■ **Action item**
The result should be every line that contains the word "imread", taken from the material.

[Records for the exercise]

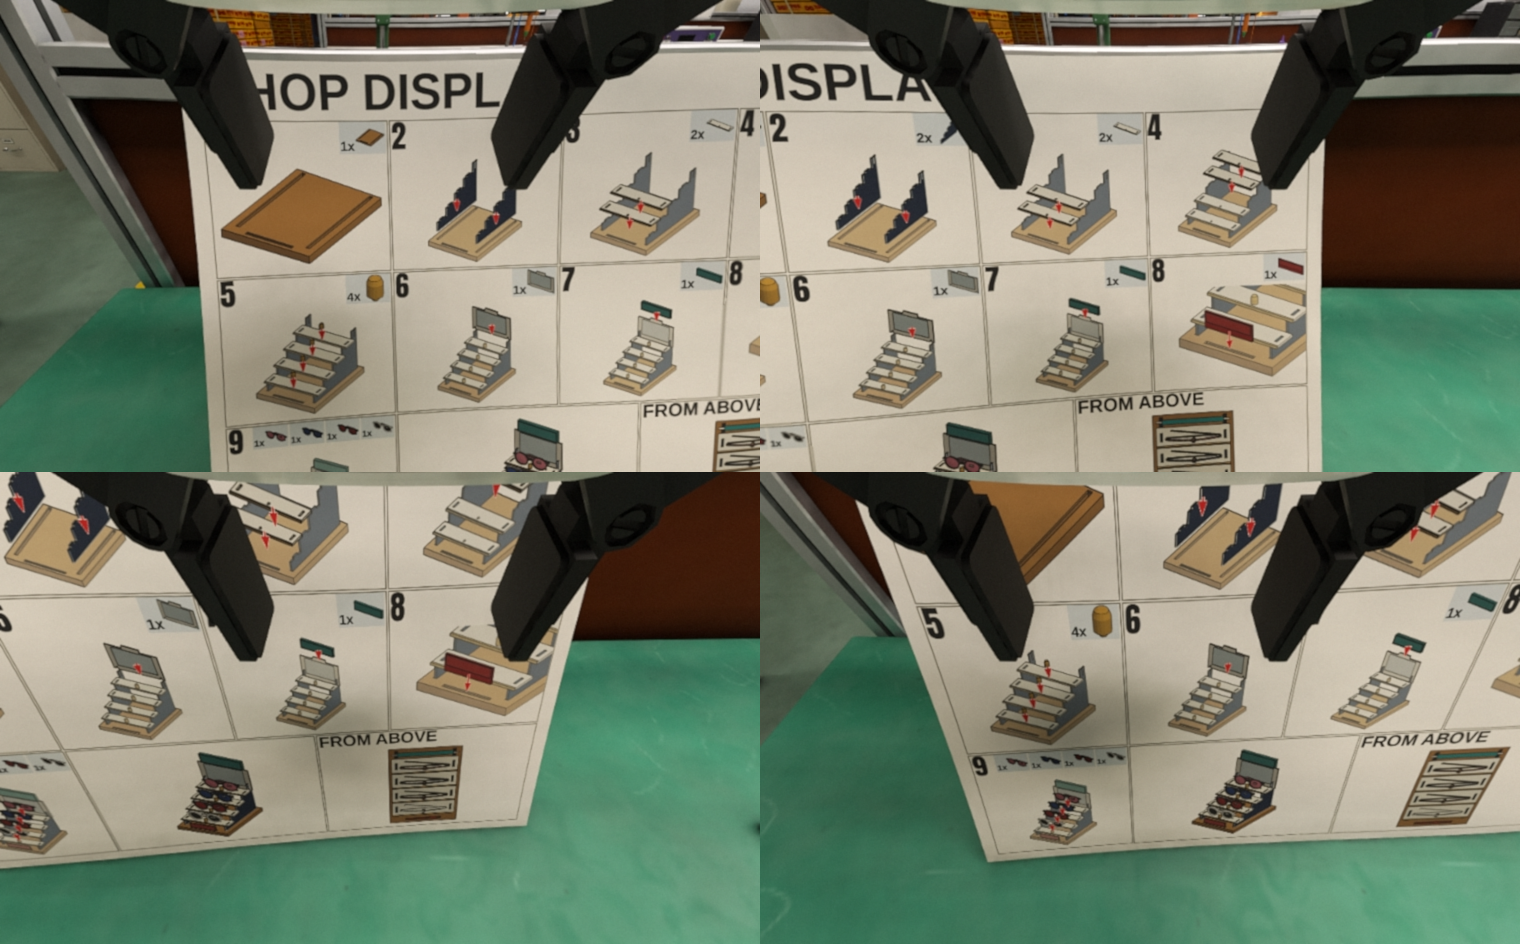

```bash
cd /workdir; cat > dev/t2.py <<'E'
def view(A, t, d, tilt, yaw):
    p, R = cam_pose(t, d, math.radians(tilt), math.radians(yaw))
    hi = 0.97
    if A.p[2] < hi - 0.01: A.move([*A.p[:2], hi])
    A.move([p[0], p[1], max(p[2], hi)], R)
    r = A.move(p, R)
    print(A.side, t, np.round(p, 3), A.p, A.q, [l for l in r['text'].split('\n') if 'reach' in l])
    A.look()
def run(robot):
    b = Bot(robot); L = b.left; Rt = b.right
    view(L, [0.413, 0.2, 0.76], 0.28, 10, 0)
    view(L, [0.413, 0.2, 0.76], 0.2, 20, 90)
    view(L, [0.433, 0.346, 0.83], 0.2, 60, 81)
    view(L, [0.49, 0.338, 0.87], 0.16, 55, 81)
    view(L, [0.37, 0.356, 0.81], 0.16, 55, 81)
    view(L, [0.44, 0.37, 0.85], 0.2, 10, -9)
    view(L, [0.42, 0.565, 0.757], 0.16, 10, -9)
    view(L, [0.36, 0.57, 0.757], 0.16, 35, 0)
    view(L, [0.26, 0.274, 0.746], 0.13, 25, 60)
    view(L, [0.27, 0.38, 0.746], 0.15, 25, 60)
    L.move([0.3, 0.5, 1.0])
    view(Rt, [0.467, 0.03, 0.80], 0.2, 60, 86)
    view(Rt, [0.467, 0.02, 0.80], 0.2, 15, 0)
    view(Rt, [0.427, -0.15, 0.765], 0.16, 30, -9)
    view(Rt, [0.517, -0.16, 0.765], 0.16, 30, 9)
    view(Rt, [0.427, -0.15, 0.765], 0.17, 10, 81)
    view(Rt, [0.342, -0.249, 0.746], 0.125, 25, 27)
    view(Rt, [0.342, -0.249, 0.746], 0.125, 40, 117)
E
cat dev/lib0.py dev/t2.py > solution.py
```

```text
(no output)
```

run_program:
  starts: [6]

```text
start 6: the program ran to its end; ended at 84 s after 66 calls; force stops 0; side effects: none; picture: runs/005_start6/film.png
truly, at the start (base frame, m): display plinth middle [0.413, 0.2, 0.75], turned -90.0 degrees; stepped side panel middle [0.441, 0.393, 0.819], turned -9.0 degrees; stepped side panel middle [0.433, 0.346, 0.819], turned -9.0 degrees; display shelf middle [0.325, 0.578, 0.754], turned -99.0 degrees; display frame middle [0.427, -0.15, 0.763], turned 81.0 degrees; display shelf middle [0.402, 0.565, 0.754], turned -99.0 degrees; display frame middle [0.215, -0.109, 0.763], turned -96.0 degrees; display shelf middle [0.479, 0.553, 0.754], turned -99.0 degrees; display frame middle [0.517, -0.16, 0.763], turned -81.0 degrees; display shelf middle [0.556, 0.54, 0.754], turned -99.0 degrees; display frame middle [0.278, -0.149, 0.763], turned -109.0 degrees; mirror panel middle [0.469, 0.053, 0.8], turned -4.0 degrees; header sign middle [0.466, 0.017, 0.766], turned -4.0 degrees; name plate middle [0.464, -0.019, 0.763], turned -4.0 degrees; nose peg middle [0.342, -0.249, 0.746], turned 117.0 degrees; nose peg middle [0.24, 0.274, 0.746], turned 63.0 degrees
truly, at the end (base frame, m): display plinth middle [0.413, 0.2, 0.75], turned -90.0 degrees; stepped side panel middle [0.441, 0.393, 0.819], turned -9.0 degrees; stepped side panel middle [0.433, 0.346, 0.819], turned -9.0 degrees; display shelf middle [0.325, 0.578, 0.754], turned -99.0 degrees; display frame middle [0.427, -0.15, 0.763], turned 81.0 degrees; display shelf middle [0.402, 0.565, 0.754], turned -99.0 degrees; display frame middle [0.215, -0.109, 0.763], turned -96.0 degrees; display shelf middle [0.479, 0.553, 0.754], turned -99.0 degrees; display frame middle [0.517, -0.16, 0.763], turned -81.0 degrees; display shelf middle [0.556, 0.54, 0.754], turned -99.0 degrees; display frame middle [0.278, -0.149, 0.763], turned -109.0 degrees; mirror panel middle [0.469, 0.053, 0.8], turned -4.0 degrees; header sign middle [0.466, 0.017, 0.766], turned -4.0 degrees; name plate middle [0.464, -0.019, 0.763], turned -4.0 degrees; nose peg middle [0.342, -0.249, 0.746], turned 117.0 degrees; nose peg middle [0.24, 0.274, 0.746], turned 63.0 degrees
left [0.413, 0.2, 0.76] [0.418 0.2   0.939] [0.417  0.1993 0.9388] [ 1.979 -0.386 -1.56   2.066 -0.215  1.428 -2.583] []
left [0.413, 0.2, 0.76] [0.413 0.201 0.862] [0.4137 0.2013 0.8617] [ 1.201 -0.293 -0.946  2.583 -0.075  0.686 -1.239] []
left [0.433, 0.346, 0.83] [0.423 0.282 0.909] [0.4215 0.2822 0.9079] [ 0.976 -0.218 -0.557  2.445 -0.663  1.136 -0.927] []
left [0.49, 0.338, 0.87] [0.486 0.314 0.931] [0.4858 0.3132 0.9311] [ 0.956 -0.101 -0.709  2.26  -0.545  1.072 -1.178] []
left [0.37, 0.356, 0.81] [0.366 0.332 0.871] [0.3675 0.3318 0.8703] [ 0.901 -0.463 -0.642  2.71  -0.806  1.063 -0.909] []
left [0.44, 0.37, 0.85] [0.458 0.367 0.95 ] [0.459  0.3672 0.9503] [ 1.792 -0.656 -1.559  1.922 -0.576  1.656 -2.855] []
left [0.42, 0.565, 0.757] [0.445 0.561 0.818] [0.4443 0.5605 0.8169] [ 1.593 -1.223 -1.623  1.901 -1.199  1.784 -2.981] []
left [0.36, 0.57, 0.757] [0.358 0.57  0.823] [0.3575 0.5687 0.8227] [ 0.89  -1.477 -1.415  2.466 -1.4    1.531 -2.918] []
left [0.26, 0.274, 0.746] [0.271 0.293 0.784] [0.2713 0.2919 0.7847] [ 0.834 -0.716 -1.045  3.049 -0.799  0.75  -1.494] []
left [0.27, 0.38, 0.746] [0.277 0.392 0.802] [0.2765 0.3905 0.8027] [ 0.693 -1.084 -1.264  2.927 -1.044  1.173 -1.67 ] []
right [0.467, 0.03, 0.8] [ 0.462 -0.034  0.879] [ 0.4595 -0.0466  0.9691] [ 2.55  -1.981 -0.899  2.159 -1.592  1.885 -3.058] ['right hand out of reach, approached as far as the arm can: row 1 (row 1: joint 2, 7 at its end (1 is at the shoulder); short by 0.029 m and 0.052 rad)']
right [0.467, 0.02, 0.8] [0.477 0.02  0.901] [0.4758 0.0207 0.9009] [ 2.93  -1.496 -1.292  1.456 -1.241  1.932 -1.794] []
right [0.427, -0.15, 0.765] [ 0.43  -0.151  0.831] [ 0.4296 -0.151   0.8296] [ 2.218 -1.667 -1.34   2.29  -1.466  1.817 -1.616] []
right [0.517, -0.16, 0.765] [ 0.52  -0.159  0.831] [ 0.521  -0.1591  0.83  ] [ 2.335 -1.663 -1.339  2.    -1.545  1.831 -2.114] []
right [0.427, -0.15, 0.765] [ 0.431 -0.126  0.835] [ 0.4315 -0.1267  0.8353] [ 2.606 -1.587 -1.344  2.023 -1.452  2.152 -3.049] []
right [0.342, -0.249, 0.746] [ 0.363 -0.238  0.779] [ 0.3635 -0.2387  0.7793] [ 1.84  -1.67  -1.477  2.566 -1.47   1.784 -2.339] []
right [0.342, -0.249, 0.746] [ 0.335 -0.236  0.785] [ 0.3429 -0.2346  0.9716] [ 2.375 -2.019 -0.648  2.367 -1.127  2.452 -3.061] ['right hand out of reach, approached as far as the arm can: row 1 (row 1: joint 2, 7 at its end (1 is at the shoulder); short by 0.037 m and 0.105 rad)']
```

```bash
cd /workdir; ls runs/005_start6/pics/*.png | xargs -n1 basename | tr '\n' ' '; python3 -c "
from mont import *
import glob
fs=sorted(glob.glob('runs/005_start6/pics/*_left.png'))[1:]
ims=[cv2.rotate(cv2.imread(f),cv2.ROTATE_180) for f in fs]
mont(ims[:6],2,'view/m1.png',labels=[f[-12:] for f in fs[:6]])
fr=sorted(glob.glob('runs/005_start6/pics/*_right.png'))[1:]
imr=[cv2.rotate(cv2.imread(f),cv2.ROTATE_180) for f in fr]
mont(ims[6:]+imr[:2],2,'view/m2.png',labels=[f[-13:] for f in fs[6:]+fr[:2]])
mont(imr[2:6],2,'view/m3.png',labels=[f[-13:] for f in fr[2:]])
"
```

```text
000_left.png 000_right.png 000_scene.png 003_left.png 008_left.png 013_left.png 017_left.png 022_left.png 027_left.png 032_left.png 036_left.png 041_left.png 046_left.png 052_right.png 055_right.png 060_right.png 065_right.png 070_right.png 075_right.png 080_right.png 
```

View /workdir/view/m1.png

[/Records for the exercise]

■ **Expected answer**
ims=[cv2.rotate(cv2.imread(f),cv2.ROTATE_180) for f in fs]
imr=[cv2.rotate(cv2.imread(f),cv2.ROTATE_180) for f in fr]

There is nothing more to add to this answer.